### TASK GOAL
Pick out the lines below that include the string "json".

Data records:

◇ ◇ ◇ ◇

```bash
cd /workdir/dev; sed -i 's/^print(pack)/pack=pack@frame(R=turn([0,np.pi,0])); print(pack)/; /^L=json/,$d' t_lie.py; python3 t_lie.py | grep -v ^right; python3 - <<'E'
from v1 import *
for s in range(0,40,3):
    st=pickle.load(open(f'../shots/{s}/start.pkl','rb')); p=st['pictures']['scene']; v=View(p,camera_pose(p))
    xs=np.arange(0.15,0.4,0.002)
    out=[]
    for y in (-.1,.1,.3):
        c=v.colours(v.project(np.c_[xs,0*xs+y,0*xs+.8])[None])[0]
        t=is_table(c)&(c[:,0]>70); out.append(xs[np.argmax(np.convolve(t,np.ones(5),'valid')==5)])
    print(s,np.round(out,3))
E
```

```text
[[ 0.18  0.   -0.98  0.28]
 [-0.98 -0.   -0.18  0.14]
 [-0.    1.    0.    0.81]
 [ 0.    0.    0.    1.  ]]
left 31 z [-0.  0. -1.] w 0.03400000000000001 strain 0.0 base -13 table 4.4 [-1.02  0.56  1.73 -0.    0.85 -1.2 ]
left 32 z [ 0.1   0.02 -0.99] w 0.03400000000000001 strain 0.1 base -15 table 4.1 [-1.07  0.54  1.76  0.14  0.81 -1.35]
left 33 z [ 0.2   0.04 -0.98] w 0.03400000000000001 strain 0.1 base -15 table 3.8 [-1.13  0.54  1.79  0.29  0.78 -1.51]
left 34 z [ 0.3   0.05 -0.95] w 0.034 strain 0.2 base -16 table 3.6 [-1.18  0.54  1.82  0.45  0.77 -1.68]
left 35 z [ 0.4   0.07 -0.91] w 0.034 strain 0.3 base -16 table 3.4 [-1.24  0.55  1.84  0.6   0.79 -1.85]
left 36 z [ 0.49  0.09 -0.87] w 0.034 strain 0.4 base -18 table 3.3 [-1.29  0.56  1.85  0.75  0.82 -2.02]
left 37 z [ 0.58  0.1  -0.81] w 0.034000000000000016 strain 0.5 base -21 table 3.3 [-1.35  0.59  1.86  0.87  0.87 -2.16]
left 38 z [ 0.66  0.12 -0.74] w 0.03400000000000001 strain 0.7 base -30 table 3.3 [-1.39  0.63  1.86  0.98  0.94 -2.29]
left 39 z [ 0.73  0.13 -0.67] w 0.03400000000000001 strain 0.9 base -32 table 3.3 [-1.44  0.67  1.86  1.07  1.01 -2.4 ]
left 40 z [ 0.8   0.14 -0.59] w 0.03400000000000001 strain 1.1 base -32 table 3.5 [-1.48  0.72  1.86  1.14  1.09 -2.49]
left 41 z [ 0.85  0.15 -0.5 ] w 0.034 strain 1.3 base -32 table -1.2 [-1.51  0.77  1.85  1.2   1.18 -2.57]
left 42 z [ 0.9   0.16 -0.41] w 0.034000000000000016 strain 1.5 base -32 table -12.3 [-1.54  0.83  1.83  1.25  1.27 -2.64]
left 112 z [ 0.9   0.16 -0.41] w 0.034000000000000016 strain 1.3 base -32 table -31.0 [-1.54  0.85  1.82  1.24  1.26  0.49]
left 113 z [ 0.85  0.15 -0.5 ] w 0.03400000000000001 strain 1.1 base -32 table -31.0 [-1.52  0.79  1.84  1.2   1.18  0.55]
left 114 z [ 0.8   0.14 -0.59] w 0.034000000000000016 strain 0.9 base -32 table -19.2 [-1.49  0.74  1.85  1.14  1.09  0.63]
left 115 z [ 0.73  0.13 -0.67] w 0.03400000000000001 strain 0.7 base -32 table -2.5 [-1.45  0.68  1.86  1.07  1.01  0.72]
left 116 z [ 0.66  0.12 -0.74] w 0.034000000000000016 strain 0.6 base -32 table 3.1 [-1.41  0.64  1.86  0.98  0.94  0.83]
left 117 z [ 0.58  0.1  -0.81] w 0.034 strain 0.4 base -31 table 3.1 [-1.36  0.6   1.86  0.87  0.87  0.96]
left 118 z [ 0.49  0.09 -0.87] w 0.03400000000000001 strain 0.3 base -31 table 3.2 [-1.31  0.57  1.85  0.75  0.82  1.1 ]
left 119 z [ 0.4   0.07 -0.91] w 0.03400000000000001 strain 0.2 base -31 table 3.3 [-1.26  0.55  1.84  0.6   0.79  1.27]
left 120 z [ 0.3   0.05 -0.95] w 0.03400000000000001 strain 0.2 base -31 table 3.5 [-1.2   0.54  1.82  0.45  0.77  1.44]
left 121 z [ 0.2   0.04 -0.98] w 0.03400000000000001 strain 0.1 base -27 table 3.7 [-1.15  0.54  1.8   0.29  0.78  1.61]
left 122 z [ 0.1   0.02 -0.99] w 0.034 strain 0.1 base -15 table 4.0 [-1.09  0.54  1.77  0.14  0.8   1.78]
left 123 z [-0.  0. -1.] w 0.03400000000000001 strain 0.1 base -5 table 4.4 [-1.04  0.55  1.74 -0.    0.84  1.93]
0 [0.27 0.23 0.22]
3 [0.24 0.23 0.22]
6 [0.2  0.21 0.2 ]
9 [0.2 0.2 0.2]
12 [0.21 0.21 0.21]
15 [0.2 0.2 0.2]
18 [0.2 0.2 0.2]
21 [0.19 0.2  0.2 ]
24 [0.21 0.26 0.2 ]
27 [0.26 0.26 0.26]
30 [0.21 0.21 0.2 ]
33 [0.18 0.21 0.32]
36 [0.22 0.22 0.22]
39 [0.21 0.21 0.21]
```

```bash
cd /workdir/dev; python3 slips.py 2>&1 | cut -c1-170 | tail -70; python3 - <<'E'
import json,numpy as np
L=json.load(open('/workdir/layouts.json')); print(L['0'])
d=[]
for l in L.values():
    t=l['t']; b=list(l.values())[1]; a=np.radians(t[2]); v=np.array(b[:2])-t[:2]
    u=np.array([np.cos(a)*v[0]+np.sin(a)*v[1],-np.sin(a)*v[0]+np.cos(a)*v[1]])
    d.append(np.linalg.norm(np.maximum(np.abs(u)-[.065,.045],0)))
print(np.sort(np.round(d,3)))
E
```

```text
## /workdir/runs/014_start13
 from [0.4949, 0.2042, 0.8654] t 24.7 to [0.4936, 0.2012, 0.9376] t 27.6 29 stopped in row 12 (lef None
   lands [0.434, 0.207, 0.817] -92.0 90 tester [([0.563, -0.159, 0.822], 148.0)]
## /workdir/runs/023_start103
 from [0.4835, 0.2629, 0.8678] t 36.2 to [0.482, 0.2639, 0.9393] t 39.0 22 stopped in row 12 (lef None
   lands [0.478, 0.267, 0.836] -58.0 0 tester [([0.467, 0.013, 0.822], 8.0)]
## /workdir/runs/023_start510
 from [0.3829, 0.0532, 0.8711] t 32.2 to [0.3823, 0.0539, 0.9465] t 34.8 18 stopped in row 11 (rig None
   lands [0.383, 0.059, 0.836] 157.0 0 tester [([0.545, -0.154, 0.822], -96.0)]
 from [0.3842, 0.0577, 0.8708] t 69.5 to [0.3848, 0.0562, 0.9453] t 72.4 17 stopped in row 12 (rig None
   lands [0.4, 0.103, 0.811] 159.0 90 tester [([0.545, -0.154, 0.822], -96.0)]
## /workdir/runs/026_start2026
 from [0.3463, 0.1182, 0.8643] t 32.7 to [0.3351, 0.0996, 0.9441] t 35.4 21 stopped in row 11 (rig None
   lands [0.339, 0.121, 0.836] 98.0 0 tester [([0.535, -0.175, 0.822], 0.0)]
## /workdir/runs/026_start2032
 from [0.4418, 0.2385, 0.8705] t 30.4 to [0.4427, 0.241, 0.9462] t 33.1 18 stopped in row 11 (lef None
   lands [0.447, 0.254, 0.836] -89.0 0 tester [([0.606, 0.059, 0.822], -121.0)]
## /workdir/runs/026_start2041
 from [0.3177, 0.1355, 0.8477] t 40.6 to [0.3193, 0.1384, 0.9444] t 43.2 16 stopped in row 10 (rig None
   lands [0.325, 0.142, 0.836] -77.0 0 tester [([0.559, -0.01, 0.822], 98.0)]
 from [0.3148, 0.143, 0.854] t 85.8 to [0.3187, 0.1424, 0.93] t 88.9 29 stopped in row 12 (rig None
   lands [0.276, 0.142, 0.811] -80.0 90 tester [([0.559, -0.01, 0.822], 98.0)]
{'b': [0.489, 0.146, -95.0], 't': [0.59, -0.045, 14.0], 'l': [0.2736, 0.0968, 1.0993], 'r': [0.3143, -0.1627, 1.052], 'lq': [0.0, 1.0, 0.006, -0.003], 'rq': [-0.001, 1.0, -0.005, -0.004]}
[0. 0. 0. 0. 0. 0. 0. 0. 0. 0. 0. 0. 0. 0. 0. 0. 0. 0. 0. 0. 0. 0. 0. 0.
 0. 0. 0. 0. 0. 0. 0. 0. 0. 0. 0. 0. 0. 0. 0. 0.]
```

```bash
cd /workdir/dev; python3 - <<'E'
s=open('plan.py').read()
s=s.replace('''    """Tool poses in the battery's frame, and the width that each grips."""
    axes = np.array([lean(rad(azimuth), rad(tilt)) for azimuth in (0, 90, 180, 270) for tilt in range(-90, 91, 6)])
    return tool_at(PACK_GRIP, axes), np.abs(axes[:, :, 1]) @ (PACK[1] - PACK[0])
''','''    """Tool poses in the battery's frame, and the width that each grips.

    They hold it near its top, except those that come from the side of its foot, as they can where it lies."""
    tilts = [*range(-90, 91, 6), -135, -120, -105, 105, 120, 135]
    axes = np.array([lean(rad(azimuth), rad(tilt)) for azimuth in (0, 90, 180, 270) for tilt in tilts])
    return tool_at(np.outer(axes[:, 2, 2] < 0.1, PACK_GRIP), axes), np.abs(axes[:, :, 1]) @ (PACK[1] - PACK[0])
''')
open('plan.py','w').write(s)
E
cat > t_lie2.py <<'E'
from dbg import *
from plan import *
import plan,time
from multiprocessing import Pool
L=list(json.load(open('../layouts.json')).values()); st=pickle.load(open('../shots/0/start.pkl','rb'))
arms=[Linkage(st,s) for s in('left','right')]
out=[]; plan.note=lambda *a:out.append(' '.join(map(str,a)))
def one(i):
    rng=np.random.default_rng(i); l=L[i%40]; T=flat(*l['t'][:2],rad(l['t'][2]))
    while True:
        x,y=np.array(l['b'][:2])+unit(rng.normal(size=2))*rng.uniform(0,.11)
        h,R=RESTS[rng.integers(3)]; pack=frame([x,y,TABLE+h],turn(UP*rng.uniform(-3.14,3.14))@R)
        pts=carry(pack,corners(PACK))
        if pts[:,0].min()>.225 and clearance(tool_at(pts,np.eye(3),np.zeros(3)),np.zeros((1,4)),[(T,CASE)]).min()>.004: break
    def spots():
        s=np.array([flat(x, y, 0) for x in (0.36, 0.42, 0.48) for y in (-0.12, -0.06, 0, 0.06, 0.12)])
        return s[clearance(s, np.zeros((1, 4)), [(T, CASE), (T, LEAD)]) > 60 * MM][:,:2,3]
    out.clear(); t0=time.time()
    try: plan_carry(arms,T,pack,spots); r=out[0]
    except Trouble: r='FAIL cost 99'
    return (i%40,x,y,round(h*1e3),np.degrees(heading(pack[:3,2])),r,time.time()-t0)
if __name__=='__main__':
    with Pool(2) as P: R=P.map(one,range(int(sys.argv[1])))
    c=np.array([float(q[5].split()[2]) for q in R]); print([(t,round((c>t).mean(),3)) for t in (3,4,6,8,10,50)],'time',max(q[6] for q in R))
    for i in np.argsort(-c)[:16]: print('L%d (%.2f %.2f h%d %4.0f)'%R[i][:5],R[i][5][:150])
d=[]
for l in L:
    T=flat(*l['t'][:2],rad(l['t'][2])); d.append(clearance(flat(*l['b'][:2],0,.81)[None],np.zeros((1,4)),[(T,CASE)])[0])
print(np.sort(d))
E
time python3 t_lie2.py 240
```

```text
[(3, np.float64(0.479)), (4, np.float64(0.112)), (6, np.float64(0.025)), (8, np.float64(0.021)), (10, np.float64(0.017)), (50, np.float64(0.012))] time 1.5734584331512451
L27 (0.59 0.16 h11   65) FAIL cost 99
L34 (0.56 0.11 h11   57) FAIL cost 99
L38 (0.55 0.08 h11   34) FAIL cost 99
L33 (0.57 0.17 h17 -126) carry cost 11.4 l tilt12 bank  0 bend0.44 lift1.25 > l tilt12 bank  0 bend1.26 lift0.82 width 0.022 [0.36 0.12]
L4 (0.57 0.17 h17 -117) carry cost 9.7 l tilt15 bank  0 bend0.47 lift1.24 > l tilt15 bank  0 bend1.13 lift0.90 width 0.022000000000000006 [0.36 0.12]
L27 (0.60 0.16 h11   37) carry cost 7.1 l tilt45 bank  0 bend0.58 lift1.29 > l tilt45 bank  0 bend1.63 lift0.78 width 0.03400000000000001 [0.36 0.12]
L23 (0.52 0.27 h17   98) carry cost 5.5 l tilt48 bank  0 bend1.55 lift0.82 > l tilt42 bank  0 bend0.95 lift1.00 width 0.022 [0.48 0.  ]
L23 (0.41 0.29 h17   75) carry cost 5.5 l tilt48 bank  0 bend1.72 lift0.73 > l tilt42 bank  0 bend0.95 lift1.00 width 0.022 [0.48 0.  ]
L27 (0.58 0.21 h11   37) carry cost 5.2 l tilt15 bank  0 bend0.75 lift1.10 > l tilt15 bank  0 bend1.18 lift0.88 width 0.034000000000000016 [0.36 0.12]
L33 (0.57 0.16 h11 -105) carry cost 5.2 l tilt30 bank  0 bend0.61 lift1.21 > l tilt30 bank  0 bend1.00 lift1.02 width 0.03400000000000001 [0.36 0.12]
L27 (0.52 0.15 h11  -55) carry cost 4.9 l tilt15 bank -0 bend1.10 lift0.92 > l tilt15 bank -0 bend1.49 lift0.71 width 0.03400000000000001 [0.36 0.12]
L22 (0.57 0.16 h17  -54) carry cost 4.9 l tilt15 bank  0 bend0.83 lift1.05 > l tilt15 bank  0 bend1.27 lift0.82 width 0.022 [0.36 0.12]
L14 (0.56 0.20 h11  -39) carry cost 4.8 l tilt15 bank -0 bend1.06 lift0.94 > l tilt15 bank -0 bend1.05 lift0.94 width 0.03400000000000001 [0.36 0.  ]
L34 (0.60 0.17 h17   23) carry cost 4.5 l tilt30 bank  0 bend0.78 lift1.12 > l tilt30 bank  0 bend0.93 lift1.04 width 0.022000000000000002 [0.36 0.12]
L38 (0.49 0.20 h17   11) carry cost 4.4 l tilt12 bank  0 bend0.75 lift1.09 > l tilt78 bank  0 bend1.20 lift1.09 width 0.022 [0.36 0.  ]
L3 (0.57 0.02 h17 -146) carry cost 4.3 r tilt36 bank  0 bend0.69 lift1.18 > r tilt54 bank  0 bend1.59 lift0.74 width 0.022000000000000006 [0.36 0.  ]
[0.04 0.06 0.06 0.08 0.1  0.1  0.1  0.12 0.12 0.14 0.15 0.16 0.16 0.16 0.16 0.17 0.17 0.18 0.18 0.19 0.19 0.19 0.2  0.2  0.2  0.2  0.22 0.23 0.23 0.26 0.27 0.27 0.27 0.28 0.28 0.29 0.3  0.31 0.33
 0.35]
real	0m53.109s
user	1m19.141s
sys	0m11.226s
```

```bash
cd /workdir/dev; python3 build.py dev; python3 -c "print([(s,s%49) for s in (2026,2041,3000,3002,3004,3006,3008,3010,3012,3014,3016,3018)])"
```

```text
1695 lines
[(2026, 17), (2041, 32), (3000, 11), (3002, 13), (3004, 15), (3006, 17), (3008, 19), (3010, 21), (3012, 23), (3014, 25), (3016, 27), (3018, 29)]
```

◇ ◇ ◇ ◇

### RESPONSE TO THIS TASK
cd /workdir/dev; sed -i 's/^print(pack)/pack=pack@frame(R=turn([0,np.pi,0])); print(pack)/; /^L=json/,$d' t_lie.py; python3 t_lie.py | grep -v ^right; python3 - <<'E'
import json,numpy as np
L=json.load(open('/workdir/layouts.json')); print(L['0'])
L=list(json.load(open('../layouts.json')).values()); st=pickle.load(open('../shots/0/start.pkl','rb'))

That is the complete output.